I want to find a condition on standard models for which $\Diamond A \rightarrow \Box A$ is a theorem. I can see that the condition
$\forall w_1,w_2,w_3\in W$ if $w_1Rw_2$ and $w_1Rw_3$ then $w_2=w_3$
would be a sufficient condition but it seems to me it wouldn't be a necessary condition. Does anyone know a necessary and sufficient condition?
Mauro Allegranza's answer shows that your condition is not only sufficient but also necessary, but the actual proof is left as an exercise. Here's a solution to that exercise. I'll prove the contrapositive; I assume your condition is not satisfied, so some $w_1$ is $R$-related to two distinct elements $w_2$ and $w_3$, and I'll show that that $\Diamond A\to\Box A$ isn't valid in such a model. Interpret $A$ as being true at $w_2$ and false at $w_3$. (It doesn't matter how $A$ is interpreted anywhere else.) Then $\Diamond A$ is true at $w_1$ (because $A$ is true at $w_2$) but $\Box A$ is false at $w_1$ (because $A$ is false at $w_3$), so the implication $\Diamond A\to\Box A$ is false at $w_1$.

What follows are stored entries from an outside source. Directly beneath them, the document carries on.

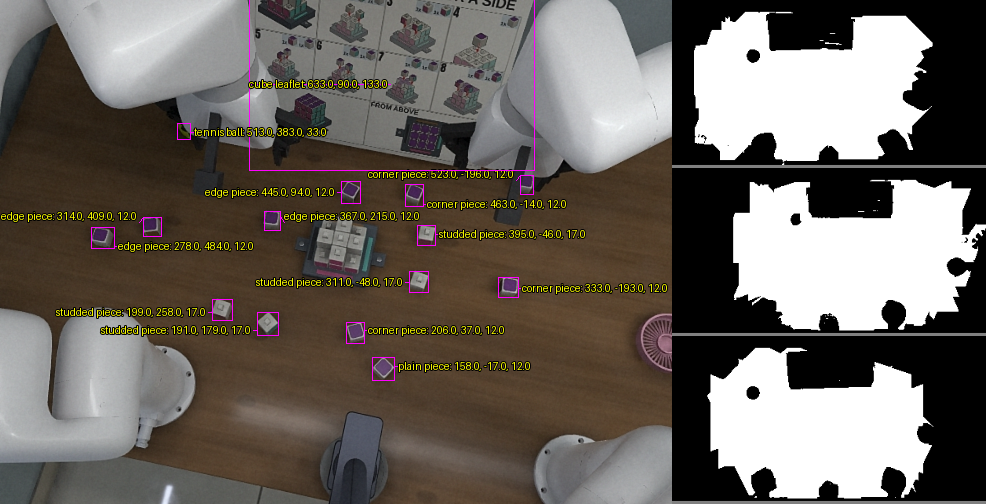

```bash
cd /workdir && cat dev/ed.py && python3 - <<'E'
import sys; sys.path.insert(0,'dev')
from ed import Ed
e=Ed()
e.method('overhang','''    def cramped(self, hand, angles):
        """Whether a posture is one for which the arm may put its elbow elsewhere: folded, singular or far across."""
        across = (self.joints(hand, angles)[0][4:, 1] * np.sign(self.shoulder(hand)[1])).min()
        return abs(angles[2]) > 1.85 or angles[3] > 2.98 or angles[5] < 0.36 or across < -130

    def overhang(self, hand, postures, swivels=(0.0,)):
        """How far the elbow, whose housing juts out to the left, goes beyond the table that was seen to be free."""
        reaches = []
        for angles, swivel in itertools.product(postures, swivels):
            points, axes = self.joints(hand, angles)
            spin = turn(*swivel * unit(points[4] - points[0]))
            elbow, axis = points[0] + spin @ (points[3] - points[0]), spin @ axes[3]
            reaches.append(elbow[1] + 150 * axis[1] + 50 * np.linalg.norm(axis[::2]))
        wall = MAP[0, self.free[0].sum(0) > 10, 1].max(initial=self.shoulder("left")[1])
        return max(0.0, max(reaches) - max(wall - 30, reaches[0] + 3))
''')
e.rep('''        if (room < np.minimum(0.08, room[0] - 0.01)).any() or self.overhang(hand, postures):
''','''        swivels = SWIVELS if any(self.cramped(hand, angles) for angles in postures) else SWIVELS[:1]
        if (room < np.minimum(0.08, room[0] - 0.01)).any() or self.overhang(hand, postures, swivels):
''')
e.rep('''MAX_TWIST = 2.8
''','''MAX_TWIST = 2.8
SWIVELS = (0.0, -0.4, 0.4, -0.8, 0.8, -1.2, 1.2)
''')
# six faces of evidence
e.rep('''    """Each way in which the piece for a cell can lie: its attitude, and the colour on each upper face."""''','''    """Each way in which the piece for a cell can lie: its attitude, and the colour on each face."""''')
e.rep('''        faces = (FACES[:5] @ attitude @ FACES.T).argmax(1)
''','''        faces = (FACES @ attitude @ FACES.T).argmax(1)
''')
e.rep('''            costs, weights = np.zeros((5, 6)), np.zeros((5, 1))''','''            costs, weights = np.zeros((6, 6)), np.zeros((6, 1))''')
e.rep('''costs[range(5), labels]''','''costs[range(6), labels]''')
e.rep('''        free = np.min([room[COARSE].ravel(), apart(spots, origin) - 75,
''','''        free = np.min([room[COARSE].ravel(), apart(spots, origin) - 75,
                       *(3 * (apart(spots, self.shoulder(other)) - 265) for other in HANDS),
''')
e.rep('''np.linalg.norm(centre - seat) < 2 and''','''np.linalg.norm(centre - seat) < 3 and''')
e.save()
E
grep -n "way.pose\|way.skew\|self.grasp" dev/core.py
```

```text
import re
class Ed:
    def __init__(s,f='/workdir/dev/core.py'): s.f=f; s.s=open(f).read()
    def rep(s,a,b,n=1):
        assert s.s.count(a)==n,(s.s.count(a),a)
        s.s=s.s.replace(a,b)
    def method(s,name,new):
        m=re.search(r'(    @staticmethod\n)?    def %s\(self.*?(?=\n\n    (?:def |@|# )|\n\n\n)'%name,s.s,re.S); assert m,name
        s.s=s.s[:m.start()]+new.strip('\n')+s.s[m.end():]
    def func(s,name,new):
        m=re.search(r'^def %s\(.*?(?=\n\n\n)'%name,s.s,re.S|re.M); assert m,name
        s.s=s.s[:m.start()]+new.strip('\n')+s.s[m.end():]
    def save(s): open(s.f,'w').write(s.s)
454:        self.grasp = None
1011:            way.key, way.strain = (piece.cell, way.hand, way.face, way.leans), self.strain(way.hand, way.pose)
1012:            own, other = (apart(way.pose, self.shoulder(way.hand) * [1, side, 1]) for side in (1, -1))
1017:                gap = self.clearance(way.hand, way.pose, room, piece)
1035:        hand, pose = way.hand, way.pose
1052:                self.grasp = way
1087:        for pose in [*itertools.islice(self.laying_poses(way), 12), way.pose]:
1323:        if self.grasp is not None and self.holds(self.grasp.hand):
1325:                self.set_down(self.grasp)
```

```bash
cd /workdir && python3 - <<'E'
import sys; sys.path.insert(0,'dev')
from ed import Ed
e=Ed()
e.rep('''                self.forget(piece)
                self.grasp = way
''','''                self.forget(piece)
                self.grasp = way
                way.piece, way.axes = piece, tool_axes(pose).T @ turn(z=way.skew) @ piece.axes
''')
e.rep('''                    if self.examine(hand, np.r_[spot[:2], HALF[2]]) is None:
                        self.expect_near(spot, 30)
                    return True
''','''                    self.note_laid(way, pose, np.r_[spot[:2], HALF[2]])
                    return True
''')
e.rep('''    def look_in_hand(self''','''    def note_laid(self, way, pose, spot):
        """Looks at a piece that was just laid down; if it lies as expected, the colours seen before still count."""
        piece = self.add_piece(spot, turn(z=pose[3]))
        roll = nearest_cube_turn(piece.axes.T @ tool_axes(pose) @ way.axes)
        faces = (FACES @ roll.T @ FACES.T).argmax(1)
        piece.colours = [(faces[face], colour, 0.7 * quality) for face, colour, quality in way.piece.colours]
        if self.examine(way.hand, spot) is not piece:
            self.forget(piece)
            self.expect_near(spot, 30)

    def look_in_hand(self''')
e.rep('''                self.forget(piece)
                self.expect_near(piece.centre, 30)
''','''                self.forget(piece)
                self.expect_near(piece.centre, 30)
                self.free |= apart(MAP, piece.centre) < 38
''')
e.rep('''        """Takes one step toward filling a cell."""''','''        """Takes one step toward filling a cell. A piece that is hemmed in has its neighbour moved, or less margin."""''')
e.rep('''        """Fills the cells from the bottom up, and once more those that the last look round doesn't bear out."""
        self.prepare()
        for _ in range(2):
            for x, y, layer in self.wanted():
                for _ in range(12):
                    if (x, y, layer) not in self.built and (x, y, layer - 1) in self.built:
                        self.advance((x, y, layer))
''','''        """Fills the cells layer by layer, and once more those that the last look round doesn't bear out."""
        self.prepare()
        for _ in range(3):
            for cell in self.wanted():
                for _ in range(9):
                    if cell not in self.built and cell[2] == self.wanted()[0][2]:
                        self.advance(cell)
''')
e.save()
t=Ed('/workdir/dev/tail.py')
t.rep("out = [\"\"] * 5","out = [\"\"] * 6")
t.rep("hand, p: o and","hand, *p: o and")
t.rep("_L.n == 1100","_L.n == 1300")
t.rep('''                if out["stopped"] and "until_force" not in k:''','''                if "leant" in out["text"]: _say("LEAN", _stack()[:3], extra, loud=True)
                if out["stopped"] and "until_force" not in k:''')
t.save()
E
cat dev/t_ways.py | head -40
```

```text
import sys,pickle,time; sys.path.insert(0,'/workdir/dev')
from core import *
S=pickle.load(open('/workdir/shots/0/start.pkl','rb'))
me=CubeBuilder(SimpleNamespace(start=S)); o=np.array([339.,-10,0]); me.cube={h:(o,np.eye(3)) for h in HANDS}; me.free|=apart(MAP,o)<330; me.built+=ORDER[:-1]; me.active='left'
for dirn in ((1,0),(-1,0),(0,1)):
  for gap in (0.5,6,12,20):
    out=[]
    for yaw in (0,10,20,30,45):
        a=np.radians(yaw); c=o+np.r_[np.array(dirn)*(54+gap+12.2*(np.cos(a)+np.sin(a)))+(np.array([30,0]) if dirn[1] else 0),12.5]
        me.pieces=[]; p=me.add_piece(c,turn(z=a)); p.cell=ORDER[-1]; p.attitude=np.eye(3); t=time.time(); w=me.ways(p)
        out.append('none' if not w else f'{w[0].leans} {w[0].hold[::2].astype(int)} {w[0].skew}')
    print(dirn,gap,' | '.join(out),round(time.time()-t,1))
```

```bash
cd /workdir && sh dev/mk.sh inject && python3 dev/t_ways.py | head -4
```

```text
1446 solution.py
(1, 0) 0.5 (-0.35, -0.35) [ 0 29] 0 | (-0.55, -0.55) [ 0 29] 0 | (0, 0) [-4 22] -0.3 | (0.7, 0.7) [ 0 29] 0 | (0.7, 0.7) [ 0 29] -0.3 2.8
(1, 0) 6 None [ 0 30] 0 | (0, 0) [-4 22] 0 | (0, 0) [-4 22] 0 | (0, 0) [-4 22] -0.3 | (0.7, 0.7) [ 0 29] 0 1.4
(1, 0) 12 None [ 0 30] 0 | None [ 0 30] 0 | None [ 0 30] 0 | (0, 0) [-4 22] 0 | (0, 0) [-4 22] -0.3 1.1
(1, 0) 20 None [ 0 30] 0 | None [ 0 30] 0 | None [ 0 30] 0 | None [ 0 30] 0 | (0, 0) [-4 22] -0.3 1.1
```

It seems to me that the condition you have stated is an iff condition.
See :
$$\Diamond^k \Box^l A \to \Box^m \Diamond^l A.$$
Thus, your formula is the case with $1,0,1,0$.
Then, see EXERCISE 3.38 [page 90] :
Prove that $1,0,1,0$-incestuality is the same as :
partial functionality : if $\alpha R \beta$ and $\alpha R \gamma$, then $\beta=\gamma$
where [page 88] we say that :
$R$ is $k, l, m, n$-incestual if and only if for every $\alpha, \beta, \gamma \in \mathcal M$,
if $\alpha R^k \beta$ and $\alpha R^m \gamma$, then for some $\delta \in \mathcal M$, $\beta R^l \delta$ and $\gamma R^ n \delta$.
Theorem3.8. The schema $G^{k,l,m,n}$ is valid in the class of $k, l, m, n$-incestual standard models.